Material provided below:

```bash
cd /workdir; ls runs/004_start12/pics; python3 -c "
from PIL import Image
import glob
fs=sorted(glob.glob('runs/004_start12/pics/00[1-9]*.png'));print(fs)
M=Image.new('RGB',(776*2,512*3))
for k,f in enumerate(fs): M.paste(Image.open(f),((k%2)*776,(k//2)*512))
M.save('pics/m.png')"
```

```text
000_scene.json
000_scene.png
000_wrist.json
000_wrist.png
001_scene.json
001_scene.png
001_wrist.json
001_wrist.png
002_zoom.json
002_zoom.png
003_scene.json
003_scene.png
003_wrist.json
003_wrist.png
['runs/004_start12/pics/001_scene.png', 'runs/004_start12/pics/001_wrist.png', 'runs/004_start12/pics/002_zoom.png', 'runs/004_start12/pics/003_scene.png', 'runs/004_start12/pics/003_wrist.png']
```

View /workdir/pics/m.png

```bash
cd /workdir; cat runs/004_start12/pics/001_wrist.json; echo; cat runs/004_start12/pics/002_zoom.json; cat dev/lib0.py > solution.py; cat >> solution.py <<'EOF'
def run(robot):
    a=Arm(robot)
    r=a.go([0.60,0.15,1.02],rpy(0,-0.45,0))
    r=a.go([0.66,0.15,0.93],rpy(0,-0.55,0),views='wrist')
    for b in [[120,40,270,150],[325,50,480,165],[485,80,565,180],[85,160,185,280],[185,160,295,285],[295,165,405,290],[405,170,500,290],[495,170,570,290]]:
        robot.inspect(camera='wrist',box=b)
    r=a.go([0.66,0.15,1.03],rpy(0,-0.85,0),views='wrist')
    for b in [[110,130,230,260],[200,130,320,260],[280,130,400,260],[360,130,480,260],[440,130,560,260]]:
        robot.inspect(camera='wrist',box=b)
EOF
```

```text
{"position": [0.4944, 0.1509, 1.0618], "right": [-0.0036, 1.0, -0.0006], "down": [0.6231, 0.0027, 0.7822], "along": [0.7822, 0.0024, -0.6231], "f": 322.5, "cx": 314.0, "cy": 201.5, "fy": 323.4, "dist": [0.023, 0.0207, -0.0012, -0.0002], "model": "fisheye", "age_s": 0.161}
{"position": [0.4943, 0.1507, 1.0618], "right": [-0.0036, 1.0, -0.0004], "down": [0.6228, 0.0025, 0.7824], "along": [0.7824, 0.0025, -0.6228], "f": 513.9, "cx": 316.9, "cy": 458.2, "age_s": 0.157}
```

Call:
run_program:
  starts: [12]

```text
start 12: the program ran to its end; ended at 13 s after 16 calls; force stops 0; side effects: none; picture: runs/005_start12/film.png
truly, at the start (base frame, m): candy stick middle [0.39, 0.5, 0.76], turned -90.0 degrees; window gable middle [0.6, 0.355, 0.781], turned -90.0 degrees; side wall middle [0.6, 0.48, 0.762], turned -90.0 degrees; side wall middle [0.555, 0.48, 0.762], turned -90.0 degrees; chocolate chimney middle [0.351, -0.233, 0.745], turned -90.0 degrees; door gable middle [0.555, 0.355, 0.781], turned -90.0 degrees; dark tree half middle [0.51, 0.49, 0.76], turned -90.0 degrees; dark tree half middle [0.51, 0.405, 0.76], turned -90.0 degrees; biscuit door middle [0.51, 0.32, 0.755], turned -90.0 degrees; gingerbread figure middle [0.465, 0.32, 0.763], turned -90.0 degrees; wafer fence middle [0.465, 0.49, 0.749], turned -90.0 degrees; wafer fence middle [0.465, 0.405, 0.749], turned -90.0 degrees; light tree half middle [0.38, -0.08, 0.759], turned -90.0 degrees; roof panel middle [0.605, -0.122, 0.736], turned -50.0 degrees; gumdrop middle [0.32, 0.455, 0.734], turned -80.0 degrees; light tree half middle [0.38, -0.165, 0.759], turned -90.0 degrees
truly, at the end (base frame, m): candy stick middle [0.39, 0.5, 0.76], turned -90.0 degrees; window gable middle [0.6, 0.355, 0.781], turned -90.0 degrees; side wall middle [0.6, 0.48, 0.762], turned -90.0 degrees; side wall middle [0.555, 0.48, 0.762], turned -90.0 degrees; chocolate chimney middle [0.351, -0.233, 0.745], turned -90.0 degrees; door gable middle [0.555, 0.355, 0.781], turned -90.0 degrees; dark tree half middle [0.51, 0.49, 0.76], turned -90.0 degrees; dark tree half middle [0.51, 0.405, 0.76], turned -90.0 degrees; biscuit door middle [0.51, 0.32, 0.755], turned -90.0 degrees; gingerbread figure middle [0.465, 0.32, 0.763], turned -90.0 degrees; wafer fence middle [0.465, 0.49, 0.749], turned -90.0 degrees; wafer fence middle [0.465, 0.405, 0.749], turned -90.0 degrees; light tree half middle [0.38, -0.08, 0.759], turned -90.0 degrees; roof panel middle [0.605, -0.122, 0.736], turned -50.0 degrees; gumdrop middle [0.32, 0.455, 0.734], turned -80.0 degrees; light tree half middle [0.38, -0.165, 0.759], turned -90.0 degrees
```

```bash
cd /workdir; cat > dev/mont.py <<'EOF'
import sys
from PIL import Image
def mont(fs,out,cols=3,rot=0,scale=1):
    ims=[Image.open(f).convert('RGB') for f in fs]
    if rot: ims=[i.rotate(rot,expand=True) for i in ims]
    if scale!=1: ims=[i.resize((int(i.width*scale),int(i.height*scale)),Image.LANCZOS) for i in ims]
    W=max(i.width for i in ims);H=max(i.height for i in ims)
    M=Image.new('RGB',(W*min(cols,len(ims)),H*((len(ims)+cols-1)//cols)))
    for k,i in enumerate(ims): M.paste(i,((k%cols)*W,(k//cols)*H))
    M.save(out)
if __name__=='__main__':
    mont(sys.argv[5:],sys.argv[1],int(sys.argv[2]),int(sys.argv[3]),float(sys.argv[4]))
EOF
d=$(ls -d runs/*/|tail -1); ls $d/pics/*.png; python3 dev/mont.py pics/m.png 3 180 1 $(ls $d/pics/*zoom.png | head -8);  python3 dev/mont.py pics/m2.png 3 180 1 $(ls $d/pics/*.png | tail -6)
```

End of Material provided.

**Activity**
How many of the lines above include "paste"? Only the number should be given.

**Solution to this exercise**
2